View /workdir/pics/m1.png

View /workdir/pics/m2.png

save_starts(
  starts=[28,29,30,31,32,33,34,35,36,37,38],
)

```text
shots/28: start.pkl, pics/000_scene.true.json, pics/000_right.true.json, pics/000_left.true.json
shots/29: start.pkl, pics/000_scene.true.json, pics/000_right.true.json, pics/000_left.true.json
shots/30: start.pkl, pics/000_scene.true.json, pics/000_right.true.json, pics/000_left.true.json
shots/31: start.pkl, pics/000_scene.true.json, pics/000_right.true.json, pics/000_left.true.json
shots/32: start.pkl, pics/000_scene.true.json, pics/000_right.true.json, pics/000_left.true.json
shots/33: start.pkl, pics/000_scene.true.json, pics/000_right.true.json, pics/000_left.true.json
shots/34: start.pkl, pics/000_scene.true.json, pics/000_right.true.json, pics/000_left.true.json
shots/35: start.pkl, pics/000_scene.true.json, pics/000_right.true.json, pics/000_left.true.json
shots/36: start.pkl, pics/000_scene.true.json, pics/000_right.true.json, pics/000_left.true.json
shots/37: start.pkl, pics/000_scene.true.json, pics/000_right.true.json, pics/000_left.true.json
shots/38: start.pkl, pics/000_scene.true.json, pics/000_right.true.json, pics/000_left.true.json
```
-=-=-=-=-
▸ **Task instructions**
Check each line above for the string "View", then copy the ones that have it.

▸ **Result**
View /workdir/pics/m1.png
View /workdir/pics/m2.png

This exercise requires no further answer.